Wy’lanvi and Owain were missing.
“What happened?” Fréthfâre demanded.
“Where are Wy’lanvi and Owain?” Dänvârfij asked.
Én’nish hesitated, as if not knowing which question to answer first. She was another team member for whom Dänvârfij held great reservations. The smallest and youngest of the team had a blemished history among the caste. She had even been cast aside by her own jeóin.
Én’nish was rash, overrun by her own emotions of hatred, born from an even deeper grief than Dänvârfij could truly imagine. All here knew that Én’nish had mated with her bóijtäna—prebetrothed—before their true betrothal and subsequent bonding. As with all an’Cróan, intimacy linked two people in a way that any ritual of bonding could never represent. It was why a period of waiting was always required before commitment or the actual pairing. Én’nish would now suffer the loss of Groyt’ashia like a sickness that could never be cured.
It had been Fréthfâre who had brought Én’nish back into the caste. All Én’nish wanted, her whole reason for hounding Fréthfâre to be included, was the blood of Léshil.
“Answer—now!” Dänvârfij commanded.
“Wy’lanvi was in position, but he never appeared.” Én’nish said quickly. “Owain circled back to look for him, in case—”
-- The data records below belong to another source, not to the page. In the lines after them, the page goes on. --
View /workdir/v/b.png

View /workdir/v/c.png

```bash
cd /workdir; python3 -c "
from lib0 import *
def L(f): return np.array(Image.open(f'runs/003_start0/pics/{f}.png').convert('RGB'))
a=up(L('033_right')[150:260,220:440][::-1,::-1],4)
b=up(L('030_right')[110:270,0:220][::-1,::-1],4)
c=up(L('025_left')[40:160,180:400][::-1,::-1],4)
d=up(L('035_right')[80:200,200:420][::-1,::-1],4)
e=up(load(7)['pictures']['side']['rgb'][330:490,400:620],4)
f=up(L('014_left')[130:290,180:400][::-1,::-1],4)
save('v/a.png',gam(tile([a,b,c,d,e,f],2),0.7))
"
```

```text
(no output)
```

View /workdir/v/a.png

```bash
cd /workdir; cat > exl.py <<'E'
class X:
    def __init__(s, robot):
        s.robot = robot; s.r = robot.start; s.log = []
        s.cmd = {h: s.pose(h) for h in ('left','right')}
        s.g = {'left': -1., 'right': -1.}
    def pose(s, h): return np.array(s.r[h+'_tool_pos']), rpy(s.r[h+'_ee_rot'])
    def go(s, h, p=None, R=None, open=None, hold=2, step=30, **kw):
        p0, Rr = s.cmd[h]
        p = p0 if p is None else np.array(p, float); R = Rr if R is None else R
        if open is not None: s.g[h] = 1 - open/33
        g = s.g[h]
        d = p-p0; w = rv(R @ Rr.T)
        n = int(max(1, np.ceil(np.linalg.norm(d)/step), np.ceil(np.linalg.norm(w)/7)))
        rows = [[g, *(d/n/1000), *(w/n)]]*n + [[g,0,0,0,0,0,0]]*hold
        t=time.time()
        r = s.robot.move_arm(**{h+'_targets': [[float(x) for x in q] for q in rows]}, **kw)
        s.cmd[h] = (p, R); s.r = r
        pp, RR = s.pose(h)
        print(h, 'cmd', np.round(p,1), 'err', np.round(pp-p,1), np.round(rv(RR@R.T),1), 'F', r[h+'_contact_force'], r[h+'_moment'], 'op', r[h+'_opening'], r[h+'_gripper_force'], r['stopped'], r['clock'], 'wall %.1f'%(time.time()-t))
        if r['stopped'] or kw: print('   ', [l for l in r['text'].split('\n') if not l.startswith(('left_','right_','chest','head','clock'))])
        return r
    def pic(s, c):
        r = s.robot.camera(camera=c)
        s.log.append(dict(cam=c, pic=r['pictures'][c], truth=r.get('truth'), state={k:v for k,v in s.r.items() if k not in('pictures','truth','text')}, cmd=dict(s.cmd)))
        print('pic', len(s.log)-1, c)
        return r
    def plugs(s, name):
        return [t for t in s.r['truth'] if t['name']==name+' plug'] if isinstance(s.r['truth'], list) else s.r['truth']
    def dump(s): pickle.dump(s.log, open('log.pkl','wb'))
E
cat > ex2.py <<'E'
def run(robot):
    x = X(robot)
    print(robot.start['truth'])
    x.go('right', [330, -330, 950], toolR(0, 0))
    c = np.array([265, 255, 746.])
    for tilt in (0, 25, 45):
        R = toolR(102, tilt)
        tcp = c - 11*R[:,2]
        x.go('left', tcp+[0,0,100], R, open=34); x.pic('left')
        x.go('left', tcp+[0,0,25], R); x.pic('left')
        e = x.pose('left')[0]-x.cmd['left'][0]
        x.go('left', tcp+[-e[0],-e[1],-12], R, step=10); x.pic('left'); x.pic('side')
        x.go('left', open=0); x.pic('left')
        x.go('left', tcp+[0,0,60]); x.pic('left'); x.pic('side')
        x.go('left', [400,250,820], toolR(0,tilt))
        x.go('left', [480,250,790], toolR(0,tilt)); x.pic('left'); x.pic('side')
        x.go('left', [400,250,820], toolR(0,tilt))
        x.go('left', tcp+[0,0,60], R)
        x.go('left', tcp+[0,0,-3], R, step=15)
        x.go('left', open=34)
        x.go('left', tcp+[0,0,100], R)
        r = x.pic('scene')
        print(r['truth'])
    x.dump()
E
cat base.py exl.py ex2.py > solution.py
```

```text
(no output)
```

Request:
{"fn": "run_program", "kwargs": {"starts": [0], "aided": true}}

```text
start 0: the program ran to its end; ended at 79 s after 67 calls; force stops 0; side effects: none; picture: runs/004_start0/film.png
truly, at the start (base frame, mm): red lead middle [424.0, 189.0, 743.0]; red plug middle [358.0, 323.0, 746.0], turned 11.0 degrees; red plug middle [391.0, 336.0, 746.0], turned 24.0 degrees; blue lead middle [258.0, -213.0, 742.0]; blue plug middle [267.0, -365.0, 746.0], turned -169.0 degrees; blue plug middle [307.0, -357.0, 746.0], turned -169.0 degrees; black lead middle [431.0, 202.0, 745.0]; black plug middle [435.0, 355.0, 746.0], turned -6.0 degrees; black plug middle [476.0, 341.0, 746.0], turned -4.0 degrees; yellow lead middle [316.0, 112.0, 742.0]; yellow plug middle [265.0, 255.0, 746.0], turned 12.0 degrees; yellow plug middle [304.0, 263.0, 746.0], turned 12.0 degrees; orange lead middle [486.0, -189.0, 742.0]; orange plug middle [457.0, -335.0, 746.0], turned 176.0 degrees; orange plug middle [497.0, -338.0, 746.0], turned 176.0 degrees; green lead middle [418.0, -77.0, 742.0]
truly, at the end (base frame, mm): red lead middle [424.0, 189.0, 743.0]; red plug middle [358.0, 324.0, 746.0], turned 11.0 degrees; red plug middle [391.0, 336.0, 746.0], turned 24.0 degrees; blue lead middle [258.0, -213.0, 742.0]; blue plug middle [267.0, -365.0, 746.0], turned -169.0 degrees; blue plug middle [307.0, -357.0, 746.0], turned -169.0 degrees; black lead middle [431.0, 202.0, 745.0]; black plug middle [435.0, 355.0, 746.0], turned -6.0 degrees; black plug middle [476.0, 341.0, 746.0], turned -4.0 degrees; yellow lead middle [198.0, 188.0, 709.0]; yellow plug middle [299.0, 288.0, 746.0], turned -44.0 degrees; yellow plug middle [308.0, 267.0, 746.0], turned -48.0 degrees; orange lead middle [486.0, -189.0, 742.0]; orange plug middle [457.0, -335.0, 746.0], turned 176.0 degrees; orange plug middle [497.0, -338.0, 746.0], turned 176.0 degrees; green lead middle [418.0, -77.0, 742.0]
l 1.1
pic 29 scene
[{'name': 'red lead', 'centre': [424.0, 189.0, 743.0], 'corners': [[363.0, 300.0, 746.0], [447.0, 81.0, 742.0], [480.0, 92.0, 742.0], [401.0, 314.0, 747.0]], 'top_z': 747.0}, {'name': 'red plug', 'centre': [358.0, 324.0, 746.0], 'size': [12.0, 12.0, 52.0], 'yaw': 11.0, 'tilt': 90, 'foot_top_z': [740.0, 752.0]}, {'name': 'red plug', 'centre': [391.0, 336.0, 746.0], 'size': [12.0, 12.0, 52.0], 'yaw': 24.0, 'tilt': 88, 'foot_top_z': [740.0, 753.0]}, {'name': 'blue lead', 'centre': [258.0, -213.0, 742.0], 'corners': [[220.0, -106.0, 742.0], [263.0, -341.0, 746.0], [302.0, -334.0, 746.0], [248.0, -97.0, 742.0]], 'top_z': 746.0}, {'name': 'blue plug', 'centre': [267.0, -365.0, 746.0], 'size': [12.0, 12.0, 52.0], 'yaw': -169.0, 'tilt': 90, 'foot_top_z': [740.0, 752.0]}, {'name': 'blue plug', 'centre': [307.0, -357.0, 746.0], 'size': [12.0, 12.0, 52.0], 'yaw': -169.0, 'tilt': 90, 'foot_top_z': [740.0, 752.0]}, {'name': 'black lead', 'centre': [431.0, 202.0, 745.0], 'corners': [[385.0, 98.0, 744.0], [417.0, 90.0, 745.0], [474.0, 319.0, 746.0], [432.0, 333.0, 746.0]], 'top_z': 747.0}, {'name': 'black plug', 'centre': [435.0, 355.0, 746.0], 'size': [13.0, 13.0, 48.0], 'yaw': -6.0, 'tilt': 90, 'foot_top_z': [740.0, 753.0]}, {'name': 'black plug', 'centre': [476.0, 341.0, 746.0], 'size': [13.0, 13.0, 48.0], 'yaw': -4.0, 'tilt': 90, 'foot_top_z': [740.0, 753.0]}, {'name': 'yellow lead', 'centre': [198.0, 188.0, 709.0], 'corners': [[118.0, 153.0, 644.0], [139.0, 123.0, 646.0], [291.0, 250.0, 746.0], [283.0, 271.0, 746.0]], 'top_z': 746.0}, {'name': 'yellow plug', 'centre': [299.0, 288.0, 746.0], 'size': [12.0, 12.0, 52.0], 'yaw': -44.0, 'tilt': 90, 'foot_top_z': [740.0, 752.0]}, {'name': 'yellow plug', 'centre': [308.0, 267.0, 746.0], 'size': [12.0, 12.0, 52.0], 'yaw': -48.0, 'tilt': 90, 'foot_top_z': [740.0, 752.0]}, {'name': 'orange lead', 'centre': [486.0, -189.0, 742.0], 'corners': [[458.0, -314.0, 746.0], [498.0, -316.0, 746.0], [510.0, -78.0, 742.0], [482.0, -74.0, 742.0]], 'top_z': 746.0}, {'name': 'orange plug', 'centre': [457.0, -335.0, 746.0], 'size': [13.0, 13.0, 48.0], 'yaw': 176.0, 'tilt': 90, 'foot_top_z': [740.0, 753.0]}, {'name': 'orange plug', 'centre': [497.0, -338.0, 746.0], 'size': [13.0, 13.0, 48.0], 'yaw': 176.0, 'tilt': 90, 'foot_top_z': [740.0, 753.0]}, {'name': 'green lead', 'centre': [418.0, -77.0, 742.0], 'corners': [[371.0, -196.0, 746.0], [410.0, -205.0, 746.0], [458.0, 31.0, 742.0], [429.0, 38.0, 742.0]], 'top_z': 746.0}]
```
“Position?” Fréthfâre cut in. “For what?”
Én’nish shook her head hard, as if to clear it. “We spotted our quarry. All three of them, leaving the guild’s castle.”
“Here?” Dänvârfij said, taking a step toward Én’nish. “In the city?”
Én’nish’s eyes shifted several times to Fréthfâre and back before she answered.
“Yes. We decided to follow. When they headed into one of the more barren, decrepit districts, it was decided to try to take them before—”
“It was decided? You mean you decided!” Dänvârfij returned, for she knew how this had truly come about. “And when were you given lead in our purpose? You were to watch ... and report!”
“Dänvârfij, enough,” Fréthfâre said. “Continue, Én’nish.”
Én’nish turned fully to Fréthfâre, ignoring Dänvârfij.
“We thought to capture one or more of them—tonight—and bring them to you,” Én’nish went on. “Our position was as good as could be ... in a narrow, nearly deserted street. Four of us blocked the street’s ends, prepared to drive them into a side path, where Wy’lanvi would cut them off. Owain stayed on the rooftops to cover us, but ...”
She trailed off, and Dänvârfij knew what she was about to say.
“Again ... Brot’ân’duivé,” Fréthfâre whispered.
Dänvârfij briefly closed her eyes; Owain would never find Wy’lanvi.
When they had left their homeland, they had been eleven in count. Dänvârfij had counseled Fréthfâre in choosing three trios of their caste. Never before had so many of the Anmaglâhk taken up the same purpose together. Their task had been that dire in the eyes of Most Aged Father, who greatly feared any device of the Ancient Enemy remaining in human hands.